The main exhibit room displays a few letters and other items of kamikaze pilots who died in battle. One case has photos of about 50 kamikaze pilots from Tachiarai Air Base and includes the following information on each pilot: name, unit, plane used, date of death, and air base of final sortie. Most pilots made sorties from the Army air bases in Chiran, Bansei, and Miyakonojō in Kagoshima Prefecture, the southernmost prefecture of mainland Japan. The museum does not give any historical summary of the kamikaze operations but rather focuses on the stories of the pilots stationed at Tachiarai Air Base.

Army Type 97 Fighter Plane

 

The only remaining Army Type 97 fighter plane in the world is displayed in the back room (see photo at left). The Army used this type of plane on many kamikaze missions, and the museum's plane has a replica bomb attached underneath like the one used in attacks. The plane was discovered in 1996 at the bottom of Hakata Bay next to Fukuoka City, and it has been on display at the museum since its restoration. This plane had crashed in 1945 into the bay in route from Manchuria to Chiran Air Base after an order had been received for it to be used in a kamikaze attack. The pilot survived the crash but later made a sortie from Chiran and died in a kamikaze attack using the same type of plane. In addition to the Type 97 fighter plane, the museum has mounted outside a T-33 training jet plane produced after the end of the war.

Besides photos, maps, and other articles related to the Tachiarai Air Base, the museum contains an immense variety of items related to Japanese military and civilian life during the war.
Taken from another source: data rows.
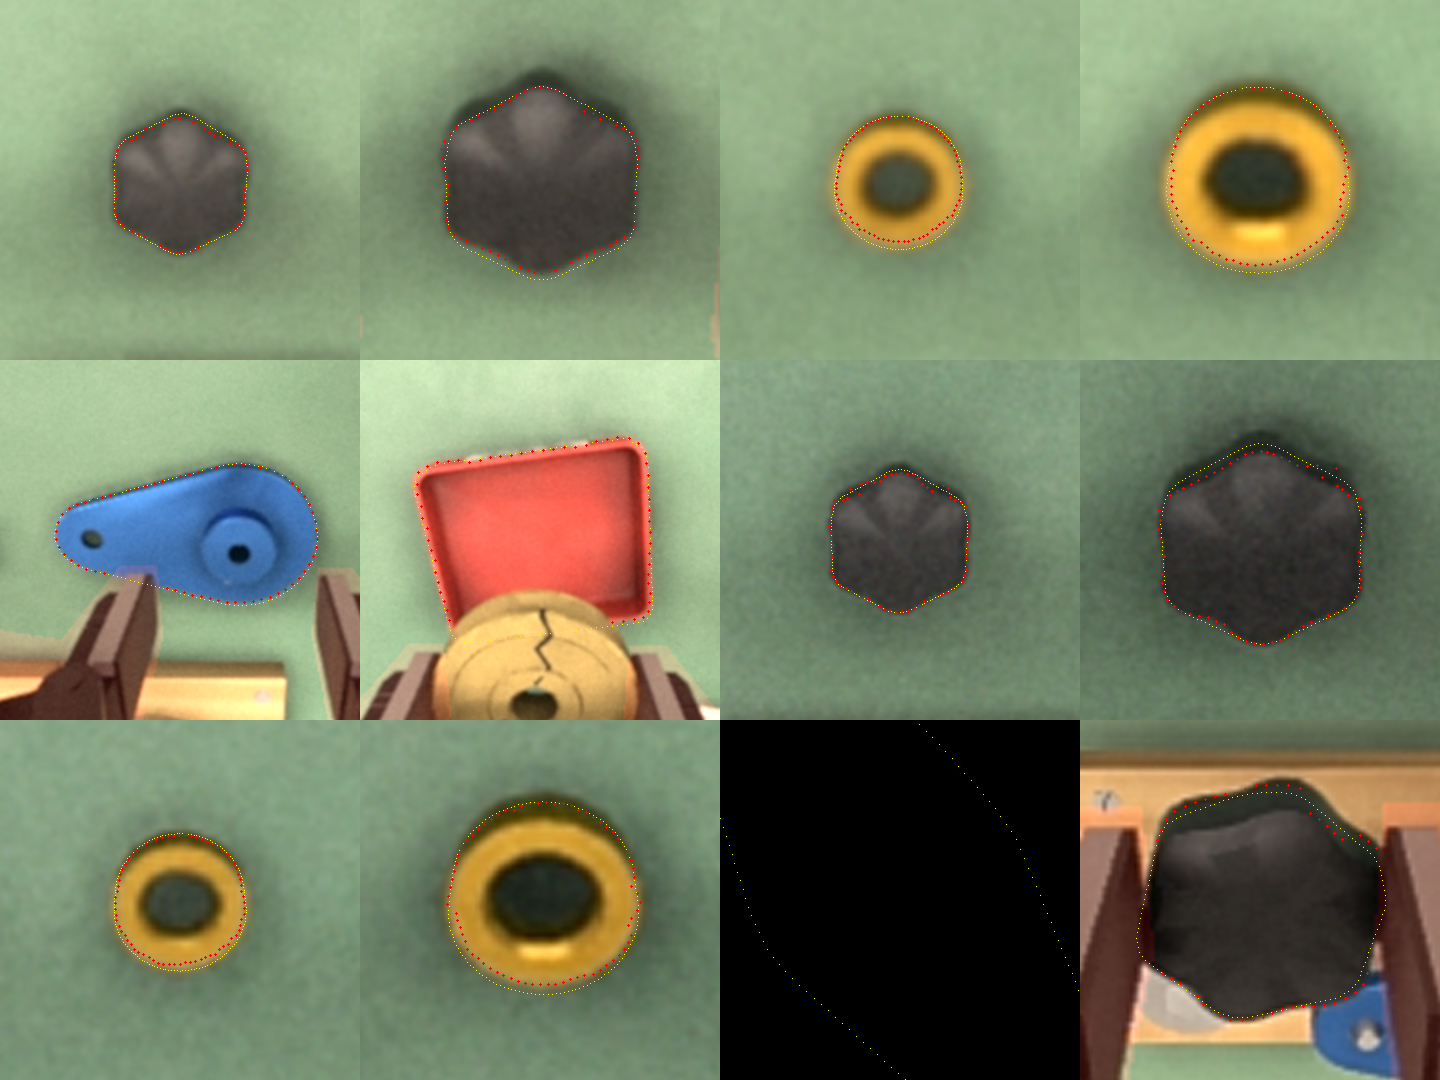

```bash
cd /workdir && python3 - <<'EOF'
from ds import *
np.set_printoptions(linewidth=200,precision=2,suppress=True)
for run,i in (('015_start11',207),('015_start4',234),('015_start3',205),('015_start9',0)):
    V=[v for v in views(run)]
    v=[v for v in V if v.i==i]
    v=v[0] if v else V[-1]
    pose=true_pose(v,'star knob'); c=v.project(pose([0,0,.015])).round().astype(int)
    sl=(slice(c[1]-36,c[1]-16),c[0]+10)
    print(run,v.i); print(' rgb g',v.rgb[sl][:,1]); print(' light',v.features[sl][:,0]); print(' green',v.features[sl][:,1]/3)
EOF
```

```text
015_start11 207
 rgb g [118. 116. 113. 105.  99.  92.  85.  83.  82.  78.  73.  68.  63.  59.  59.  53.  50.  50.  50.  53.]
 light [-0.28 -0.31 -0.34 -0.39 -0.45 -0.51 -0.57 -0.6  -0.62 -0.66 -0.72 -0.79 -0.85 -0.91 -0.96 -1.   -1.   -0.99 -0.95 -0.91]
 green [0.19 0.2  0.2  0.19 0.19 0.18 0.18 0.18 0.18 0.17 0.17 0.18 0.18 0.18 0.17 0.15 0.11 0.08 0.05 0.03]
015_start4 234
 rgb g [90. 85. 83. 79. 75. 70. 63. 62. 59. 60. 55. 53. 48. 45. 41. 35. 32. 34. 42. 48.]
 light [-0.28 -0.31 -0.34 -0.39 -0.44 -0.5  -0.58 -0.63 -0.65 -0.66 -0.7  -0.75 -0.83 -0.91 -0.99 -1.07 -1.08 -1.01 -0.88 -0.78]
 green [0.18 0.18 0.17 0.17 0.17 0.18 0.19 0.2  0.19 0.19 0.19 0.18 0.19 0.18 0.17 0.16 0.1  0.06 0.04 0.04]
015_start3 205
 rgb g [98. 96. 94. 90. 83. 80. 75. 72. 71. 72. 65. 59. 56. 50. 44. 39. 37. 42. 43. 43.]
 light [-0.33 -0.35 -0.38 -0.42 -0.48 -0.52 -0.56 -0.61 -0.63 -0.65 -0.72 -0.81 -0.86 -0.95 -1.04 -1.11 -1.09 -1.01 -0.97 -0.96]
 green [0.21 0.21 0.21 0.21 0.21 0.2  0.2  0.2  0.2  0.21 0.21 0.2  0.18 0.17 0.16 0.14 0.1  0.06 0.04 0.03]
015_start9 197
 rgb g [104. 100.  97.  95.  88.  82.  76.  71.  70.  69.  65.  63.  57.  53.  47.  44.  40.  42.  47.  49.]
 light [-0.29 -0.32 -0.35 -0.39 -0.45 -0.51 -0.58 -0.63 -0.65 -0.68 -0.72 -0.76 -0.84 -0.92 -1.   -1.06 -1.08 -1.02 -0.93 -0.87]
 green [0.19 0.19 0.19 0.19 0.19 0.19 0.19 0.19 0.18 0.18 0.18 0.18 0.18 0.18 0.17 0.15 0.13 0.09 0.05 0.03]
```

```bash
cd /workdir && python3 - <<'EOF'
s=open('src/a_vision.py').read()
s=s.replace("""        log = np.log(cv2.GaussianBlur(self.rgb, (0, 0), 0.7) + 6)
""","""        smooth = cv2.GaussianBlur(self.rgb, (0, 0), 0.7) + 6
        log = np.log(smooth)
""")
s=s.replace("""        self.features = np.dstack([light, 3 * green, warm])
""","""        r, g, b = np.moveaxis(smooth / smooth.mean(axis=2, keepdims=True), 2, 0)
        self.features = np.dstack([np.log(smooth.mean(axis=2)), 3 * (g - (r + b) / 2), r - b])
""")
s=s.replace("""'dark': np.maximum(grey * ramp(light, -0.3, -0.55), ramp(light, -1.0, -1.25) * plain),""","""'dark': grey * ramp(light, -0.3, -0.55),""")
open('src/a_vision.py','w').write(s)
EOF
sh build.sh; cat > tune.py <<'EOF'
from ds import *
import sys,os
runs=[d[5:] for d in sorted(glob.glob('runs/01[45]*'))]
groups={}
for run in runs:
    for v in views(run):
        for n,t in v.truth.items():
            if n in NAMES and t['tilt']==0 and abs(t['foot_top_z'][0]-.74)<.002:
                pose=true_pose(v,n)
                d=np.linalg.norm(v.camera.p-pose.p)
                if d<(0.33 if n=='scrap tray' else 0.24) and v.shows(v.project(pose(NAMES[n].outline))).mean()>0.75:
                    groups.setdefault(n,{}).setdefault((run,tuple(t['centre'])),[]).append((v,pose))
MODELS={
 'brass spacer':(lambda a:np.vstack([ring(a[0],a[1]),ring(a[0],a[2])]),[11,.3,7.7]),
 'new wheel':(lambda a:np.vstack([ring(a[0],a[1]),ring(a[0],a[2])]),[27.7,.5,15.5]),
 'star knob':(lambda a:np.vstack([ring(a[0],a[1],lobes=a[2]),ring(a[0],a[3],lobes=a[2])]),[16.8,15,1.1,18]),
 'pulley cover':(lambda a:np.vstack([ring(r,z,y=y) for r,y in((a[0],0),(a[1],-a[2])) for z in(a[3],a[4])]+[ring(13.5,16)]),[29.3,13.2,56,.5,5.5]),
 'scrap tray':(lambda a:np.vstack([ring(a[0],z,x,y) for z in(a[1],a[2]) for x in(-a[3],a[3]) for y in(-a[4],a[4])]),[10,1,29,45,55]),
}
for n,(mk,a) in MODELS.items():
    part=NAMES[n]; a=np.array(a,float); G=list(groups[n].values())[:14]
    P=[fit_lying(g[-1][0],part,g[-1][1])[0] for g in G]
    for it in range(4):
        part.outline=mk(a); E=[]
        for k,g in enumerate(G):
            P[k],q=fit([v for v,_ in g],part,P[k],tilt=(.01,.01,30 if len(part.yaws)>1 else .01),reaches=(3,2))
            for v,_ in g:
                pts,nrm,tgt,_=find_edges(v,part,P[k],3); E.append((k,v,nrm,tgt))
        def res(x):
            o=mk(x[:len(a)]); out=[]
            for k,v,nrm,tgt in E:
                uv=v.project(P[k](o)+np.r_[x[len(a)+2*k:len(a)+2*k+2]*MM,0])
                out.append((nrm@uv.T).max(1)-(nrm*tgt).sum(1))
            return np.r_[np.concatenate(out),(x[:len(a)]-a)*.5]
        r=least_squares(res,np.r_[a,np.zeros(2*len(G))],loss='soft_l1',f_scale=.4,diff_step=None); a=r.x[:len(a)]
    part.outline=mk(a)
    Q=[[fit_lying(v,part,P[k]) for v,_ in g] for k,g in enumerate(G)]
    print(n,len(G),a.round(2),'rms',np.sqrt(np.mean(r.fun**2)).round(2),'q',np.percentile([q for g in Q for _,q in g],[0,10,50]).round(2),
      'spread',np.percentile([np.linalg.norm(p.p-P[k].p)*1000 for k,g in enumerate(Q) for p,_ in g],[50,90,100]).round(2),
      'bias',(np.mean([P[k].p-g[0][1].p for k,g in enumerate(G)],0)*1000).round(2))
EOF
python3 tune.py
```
One display case shows different medals awarded to soldiers who died in battle. Models and paintings of planes are spread throughout the museum, and several exhibits display military uniforms and other clothing. In places the museum resembles a packed antique shop, with such items as wartime money, matches, a clothespin, tires, radios, a ceramic pump, school desks, and even a tank used for a charcoal-burning car.

Going to the small town of Tachiarai takes over one hour by local train, with one transfer, from the main station in Fukuoka City. No information at the museum is in English. Admission costs 500 yen ($4.50), and the museum provides visitors with a small brochure that includes photos of several exhibits. The museum sells a book about the Tachiarai Air Base, which includes photos of the base and several articles by people in Tachiarai when the base was in operation and when it was bombed.

Date of Visit: June 14, 2004

Sources Cited

Miwa Town, Fukuoka Prefecture. 1998. Tachiarai Hikōjō (Tachiarai Air Base). Miwa Town: Miwa Town.